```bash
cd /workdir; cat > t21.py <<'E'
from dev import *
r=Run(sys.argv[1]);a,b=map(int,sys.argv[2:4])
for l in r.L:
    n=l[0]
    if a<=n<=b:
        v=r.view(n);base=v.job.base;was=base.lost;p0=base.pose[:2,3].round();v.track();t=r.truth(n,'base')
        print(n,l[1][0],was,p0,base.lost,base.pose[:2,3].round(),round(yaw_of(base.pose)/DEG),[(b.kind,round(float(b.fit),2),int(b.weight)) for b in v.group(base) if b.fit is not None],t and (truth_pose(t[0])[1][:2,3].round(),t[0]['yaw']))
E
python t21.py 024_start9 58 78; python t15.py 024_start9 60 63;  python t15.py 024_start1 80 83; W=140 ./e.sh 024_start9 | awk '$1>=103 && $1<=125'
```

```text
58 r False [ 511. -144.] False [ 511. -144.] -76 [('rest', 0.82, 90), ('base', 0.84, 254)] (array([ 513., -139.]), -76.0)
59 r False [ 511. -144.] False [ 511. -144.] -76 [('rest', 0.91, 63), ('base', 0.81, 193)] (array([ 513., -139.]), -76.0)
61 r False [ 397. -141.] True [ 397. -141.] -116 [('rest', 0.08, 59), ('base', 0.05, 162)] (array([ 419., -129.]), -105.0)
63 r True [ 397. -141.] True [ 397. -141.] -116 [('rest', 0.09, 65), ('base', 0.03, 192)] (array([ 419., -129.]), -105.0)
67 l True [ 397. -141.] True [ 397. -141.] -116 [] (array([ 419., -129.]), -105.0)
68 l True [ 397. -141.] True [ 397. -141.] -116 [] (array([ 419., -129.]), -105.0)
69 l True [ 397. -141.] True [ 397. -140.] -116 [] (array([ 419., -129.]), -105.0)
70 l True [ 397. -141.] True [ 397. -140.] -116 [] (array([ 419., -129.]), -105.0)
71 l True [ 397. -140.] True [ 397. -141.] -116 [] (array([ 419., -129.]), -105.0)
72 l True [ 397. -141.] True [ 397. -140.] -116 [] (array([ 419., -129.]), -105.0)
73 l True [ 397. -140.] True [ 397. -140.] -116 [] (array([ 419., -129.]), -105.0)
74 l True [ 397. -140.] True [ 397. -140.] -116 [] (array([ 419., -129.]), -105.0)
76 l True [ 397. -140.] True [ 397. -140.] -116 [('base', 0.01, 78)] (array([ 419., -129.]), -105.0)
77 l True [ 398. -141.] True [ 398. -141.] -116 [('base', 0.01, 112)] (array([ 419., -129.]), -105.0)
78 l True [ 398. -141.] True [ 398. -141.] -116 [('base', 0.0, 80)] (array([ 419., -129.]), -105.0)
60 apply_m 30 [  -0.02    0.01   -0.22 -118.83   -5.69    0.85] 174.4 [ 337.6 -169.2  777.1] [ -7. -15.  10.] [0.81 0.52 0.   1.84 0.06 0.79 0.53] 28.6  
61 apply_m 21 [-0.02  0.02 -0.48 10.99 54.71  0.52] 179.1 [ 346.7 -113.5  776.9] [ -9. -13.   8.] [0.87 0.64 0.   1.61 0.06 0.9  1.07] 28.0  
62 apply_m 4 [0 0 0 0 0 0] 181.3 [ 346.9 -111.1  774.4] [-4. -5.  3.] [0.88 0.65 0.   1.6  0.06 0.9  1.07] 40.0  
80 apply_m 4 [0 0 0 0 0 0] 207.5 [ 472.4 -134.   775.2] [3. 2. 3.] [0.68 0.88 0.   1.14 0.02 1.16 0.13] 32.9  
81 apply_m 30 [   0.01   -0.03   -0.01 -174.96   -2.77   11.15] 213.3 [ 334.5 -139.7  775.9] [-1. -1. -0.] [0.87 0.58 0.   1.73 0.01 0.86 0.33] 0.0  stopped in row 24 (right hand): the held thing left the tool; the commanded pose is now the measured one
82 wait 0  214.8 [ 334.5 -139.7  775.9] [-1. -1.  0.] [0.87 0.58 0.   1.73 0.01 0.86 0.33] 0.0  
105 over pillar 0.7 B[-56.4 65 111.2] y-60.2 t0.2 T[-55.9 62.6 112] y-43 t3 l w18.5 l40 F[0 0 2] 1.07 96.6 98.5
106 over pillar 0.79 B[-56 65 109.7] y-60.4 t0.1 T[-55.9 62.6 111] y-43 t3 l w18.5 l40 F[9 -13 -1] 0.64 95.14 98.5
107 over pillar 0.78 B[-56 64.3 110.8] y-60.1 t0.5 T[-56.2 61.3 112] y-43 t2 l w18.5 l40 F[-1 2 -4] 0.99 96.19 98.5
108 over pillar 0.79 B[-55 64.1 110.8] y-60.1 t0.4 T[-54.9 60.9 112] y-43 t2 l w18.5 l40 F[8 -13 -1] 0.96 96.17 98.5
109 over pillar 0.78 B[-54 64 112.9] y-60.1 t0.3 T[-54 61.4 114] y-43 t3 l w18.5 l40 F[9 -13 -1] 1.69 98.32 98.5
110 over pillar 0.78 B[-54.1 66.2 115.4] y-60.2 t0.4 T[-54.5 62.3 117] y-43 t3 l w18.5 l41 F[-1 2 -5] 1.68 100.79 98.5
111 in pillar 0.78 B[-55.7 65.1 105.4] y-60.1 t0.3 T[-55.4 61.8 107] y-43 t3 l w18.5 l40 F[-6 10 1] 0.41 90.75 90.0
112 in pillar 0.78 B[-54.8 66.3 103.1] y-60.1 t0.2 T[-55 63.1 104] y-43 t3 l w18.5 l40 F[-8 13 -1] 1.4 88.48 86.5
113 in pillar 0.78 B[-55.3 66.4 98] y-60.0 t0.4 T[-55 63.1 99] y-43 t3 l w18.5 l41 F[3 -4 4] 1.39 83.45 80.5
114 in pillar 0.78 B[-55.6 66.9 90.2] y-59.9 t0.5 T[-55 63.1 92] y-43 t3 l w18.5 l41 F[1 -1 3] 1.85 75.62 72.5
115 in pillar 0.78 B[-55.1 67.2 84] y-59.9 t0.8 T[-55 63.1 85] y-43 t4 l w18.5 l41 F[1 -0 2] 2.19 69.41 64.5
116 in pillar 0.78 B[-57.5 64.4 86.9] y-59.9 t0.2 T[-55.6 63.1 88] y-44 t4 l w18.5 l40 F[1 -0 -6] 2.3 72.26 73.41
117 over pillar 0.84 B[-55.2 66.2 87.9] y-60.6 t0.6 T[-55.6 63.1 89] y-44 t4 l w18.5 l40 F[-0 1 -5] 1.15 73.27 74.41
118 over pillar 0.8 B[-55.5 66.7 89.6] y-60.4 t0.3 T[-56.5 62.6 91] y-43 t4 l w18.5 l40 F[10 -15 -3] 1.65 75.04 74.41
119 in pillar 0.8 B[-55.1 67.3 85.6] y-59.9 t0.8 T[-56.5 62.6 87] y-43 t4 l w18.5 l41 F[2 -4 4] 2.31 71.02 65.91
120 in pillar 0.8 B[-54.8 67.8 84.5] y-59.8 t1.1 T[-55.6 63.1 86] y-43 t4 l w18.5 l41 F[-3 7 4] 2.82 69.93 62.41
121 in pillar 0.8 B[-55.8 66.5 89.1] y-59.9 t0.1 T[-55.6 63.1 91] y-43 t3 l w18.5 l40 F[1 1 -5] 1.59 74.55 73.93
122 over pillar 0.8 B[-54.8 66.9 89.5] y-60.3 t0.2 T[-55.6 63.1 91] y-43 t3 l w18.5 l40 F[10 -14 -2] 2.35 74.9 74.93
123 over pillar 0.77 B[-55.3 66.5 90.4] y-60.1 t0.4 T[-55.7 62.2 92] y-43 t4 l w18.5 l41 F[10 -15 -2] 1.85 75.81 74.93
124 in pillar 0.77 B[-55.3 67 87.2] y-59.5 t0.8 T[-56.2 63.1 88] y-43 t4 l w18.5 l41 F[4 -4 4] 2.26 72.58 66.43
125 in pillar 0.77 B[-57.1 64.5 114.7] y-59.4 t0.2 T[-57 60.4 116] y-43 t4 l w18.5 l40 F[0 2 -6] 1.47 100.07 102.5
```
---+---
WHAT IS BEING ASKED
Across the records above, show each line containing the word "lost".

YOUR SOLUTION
        v=r.view(n);base=v.job.base;was=base.lost;p0=base.pose[:2,3].round();v.track();t=r.truth(n,'base')
        print(n,l[1][0],was,p0,base.lost,base.pose[:2,3].round(),round(yaw_of(base.pose)/DEG),[(b.kind,round(float(b.fit),2),int(b.weight)) for b in v.group(base) if b.fit is not None],t and (truth_pose(t[0])[1][:2,3].round(),t[0]['yaw']))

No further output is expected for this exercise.